For Rivette, the relationship to the work of other directors was of particular importance. He wrote about his work:

“I have a need to watch Griffith's films all the time, I have a need to watch Eisenstein's films all the time, Murnau's films , but I also have a need to see contemporary films. Because you only make films yourself in relation to other cineastes. You don't make films in the abstract. You don't project an inner vision that you have in your head, that doesn't exist. Such a thing is wrong. You make films in relation to what has already been made by the great cineastes of the past, those who founded cinema, and those who are our contemporaries, our successors. [...] To really love a film, you have to be a cineast. Loving a film is already the act of a cineast. "
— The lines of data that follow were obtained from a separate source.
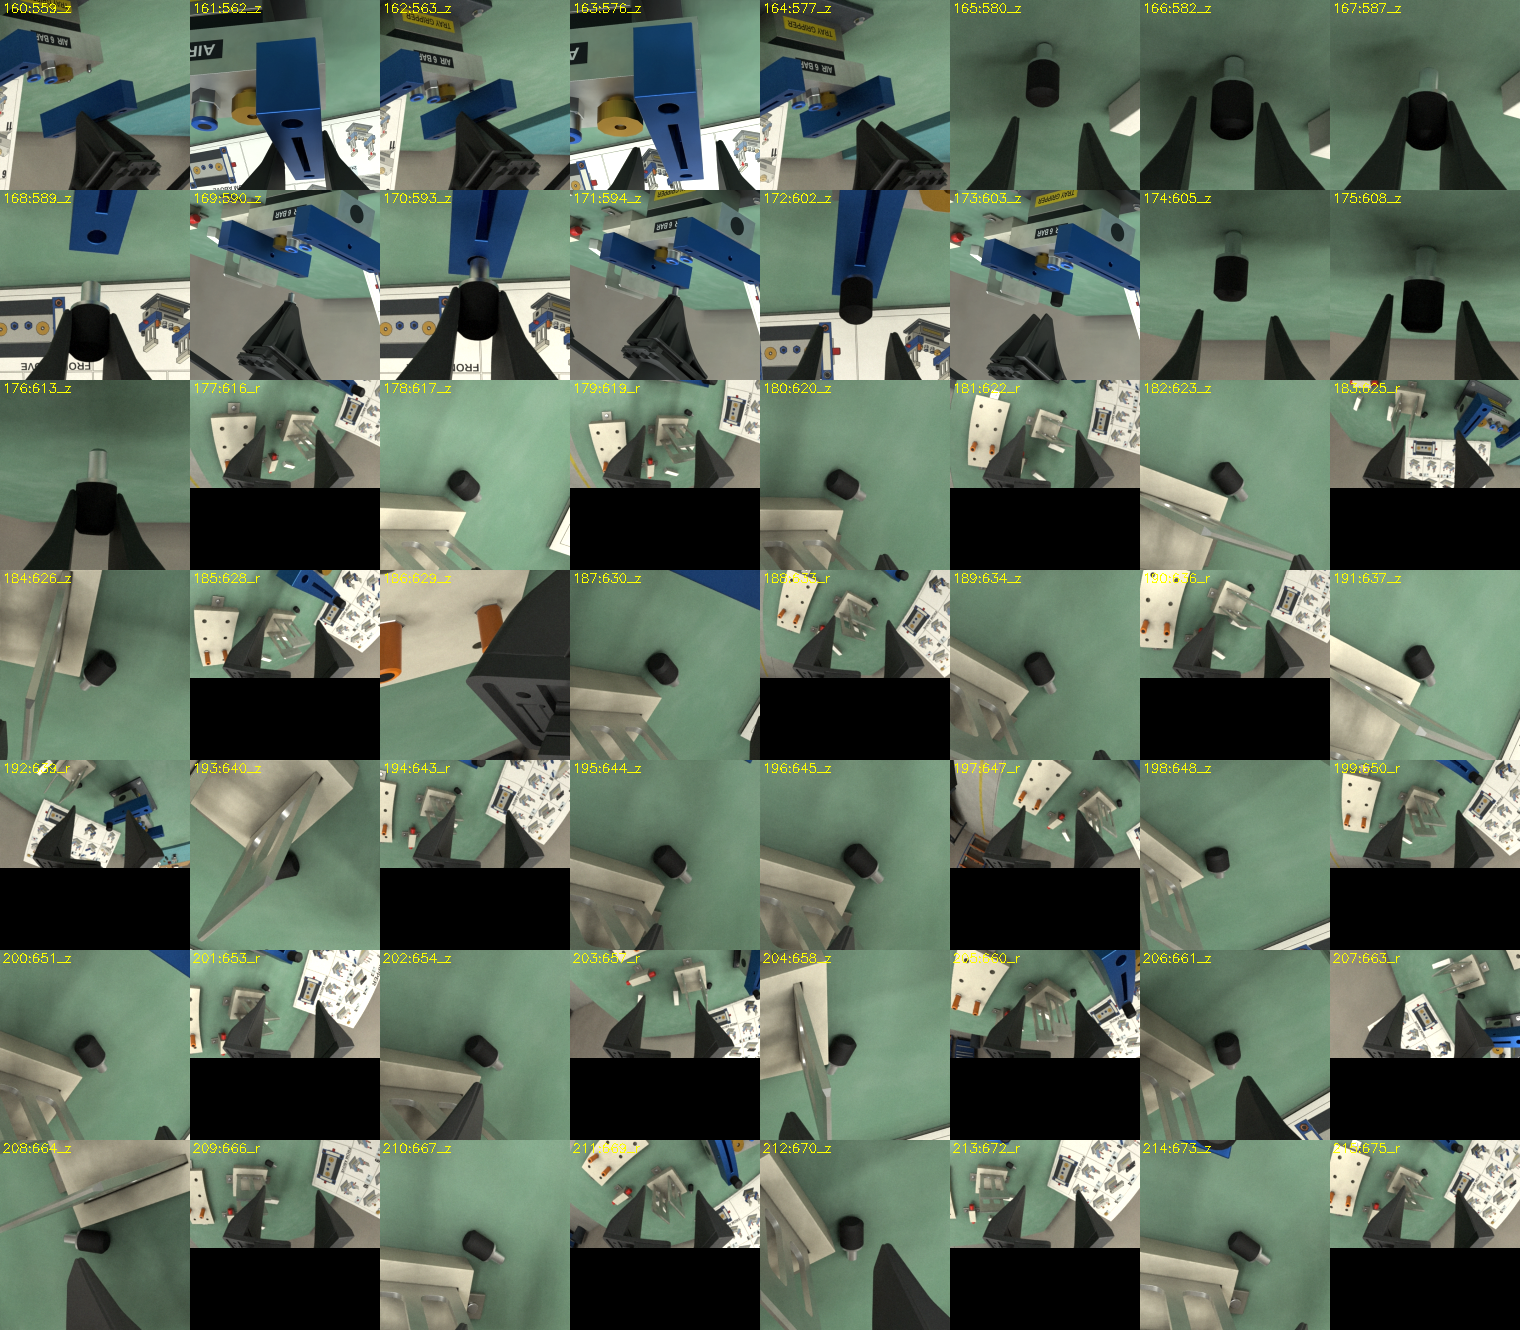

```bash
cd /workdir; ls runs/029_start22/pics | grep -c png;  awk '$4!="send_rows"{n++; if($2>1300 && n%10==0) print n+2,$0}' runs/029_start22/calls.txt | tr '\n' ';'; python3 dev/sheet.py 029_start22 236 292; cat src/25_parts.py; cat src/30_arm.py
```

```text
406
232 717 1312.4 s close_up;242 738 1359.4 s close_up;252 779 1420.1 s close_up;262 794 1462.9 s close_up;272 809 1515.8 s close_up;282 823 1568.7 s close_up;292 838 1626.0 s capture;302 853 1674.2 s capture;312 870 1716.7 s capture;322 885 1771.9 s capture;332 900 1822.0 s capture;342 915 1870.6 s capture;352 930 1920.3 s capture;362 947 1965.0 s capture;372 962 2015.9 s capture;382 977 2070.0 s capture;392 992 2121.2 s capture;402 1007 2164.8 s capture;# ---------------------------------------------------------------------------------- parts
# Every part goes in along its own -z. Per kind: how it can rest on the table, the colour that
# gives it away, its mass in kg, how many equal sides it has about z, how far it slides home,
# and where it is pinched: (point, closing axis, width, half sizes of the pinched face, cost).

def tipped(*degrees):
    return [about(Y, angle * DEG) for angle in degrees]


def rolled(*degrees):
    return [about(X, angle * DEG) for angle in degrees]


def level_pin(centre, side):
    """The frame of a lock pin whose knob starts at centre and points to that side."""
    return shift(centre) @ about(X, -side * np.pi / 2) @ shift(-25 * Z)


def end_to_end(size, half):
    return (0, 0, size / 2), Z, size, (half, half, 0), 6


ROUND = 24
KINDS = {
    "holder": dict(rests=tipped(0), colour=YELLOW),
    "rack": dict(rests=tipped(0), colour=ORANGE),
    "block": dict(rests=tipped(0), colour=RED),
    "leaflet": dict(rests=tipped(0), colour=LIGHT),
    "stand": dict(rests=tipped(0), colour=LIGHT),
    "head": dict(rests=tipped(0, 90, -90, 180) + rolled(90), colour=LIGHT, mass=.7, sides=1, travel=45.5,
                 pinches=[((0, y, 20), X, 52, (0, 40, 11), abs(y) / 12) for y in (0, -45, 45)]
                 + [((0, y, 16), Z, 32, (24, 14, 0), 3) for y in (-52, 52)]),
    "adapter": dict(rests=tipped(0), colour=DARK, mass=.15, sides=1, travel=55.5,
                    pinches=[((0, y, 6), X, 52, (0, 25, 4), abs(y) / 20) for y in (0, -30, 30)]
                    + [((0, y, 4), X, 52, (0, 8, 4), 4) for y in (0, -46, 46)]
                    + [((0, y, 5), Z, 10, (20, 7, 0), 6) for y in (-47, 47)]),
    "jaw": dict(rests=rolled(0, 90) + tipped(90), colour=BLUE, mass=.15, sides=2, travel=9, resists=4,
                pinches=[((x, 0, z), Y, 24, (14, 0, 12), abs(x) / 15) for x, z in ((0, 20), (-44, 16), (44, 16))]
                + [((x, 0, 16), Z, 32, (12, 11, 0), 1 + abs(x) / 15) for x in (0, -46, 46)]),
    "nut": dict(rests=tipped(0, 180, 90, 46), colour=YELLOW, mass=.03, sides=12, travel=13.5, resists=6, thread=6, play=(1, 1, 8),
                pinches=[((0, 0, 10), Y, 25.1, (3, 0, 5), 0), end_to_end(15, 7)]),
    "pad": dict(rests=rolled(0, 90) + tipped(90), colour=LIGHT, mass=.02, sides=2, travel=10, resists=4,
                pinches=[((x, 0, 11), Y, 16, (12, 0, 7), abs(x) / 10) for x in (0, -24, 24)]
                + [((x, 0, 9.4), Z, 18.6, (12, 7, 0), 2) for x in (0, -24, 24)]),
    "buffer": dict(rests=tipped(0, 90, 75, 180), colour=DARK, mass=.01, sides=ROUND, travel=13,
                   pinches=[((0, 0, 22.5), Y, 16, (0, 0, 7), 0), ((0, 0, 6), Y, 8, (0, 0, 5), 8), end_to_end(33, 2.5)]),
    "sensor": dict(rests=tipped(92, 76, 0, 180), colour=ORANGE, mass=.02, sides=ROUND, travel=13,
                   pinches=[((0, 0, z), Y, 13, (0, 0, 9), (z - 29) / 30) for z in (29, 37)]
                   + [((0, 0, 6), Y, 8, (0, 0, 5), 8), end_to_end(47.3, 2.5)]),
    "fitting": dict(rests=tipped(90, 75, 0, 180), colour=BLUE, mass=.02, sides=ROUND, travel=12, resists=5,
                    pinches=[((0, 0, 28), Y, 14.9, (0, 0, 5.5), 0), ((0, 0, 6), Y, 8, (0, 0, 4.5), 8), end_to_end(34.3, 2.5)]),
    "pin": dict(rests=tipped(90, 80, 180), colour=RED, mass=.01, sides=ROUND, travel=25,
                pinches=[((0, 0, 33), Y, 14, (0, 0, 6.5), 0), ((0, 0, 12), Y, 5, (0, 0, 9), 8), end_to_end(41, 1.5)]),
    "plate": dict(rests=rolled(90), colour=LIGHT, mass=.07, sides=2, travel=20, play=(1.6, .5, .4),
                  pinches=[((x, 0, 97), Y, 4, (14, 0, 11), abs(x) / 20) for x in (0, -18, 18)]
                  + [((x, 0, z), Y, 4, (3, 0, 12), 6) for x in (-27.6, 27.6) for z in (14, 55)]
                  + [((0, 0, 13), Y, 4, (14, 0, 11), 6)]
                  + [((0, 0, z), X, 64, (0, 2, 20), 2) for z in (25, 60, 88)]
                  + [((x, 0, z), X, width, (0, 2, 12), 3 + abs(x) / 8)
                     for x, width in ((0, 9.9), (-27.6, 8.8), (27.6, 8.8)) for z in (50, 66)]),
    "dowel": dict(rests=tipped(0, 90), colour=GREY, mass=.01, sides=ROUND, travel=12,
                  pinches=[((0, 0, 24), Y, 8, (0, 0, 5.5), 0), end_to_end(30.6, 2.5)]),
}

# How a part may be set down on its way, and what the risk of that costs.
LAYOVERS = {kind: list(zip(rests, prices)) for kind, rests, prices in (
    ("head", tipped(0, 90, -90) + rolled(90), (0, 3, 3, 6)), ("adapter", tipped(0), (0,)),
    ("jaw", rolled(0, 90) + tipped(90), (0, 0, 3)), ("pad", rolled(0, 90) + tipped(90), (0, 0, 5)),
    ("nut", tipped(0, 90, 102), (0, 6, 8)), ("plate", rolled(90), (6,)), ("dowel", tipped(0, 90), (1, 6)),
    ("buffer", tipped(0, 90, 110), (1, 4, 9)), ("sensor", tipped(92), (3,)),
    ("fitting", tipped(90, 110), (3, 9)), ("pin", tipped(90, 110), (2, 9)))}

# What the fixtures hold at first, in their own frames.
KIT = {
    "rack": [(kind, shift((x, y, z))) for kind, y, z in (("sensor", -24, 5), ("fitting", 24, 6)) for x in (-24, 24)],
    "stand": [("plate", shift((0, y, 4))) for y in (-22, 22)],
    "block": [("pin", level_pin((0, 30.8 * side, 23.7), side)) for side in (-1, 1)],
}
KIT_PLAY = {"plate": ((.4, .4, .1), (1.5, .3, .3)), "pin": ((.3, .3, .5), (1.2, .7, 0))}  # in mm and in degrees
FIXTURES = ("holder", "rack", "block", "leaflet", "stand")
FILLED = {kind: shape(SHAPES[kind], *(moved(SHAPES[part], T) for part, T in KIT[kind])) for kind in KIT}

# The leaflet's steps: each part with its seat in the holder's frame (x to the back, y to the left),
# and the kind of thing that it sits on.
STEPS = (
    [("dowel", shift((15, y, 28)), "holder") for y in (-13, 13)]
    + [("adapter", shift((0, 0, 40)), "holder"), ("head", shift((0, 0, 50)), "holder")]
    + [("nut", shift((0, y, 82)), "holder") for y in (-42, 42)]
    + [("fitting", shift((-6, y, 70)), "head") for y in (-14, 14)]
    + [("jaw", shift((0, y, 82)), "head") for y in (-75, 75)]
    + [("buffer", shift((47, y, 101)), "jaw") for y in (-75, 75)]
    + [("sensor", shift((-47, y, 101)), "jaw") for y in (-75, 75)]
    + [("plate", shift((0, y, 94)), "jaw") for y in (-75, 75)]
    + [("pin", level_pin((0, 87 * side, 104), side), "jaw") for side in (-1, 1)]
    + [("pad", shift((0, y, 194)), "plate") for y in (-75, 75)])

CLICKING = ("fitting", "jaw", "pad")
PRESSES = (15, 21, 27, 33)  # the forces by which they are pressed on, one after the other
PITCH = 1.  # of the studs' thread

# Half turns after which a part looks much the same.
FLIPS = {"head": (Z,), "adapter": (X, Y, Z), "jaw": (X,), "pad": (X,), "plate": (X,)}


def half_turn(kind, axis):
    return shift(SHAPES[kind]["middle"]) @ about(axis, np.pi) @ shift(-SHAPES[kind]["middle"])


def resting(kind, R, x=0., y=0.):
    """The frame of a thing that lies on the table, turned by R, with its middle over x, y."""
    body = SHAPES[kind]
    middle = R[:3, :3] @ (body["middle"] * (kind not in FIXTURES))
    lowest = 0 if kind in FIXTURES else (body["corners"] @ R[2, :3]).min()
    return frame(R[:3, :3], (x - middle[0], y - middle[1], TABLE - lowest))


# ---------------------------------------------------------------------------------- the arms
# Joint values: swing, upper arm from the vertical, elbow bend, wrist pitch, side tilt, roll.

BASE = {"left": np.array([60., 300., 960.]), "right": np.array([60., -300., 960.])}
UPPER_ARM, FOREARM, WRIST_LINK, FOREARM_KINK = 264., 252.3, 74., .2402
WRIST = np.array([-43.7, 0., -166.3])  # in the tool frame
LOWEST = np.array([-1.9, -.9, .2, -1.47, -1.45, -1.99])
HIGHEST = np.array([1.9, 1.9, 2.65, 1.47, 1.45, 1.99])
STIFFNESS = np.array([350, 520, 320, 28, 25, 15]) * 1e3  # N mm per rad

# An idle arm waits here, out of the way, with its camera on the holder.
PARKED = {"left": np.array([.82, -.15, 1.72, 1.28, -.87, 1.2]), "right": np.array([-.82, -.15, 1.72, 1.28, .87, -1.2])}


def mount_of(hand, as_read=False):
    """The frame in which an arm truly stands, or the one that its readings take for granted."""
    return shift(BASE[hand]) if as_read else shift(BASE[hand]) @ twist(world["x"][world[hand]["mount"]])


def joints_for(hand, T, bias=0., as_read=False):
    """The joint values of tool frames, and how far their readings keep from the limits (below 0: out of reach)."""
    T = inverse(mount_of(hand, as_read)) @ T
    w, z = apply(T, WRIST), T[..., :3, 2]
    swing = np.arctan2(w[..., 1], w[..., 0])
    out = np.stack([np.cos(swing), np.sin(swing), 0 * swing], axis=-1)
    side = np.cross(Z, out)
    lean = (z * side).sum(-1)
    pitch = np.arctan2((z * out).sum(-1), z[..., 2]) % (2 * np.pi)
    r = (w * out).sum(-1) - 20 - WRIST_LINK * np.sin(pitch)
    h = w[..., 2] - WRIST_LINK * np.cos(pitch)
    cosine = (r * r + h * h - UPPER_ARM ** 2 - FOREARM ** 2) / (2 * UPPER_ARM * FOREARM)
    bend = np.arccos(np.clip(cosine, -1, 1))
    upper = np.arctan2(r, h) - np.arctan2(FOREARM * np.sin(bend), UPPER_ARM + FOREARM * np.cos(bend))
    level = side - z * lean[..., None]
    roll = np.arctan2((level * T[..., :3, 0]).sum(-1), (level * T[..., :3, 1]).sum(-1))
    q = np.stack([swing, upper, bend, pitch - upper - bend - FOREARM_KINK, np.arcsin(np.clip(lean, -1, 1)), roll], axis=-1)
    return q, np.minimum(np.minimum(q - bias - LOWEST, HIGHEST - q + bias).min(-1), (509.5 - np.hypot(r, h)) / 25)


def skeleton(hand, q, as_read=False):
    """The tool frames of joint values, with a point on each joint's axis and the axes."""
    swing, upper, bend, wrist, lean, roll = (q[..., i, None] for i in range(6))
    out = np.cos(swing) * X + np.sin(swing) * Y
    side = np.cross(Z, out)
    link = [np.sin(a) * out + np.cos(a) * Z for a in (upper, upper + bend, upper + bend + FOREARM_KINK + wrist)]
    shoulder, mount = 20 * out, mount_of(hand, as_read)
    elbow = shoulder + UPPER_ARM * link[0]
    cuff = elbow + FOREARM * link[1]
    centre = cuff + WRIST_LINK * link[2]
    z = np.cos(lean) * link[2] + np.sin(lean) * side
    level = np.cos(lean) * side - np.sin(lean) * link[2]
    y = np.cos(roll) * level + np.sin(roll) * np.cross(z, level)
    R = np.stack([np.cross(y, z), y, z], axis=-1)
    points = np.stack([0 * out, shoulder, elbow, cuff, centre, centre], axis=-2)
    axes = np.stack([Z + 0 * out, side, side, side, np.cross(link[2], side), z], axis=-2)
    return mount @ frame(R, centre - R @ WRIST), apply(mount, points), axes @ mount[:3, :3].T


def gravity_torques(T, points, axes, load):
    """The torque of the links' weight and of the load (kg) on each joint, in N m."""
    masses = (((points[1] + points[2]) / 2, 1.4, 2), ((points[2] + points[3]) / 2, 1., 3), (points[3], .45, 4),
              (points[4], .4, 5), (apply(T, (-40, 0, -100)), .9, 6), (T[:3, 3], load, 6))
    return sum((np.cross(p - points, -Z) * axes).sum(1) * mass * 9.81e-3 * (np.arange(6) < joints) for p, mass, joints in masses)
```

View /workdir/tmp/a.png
With the exception of The Duchess of Langeais ( Ne touchez pas la hache ) Rivette co-wrote all of his films on the script; Since the mid-1980s, Christine Laurent and Pascal Bonitzer were the scriptwriters he worked with most often.

Filmography

literature

  • Jacques Rivette: Writings for the cinema. CICIM Revue pour le cinema français. 24/25 Ed. Center d'Information Cinématographique de Munich CICIM in the Institut Français Munich & Münchner Filmzentrum. ISSN  0938-233X , 2nd edition 1990 (German). Translation Heiner Gassen & Fritz Göttler. Film reviews by JR from 1950 to 1969 about all top films of the time, in addition a short essay about Henri Langlois from 1975 (from Le Monde from January 31st), index of all mentioned or discussed film titles and names.
  • Jan Paaz and Sabine Bubeck (eds.): Jacques Rivette - Labyrinthe . Center d'Information Cinématographique de Munich, Revue CICIM 33 from June 1991. ISBN 3-920727-04-5 . With contributions by Karlheinz Oplustil, Hans C. Blumenberg and others.
  • Hélène Frappat: Jacques Rivette, secret compris (= Auteurs ), Cahiers du Cinéma, Paris 2001, ISBN 2-86642-281-3 .
  • The cinema of Jacques Rivette , A retrospective of the VIENNALE and the Austrian Film Museum, Viennale, Vienna Internat. Film Festival, Vienna 2002, ISBN 978-3-901770-10-4 .
  • Douglas Morrey, Alison Smith: Jacques Rivette (= French Film Directors ), Manchester University Press, 2010, ISBN 978-0-7190-7484-4 .
  • Emilie Bickerton: A short history of Cahiers du cinéma , diaphanes , Zurich 2010 (original title: A short history of Cahiers du cinema , Verso, London c2009, ISBN 978-1-84467-232-5 , translated by Markus Rautzenberg). ISBN 978-3-03734-126-1 .
  • Mary M. Wiles: Jacques Rivette (= Contemporary Film Directors ), University of Illinois Press, 2012, ISBN 978-0-252-07834-7 .

Web links

Commons : Jacques Rivette  - Collection of images, videos and audio files

Individual evidence

  1. ^ Isabelle Regnier: Le réalisateur Jacques Rivette est mort. In: lemonde.fr. Le Monde , January 29, 2016, accessed January 29, 2016 (French)
  2. Jacques Rivette: French director died at the age of 87 ( memento from January 29, 2016 in the Internet Archive ), Deutschlandfunk , January 29, 2016.
  3. Benjamin Maack: The most boring films in the world - cinema with a yawn effect. In: Spiegel Online ( one day ), May 30, 2011. Access date: May 22, 2020.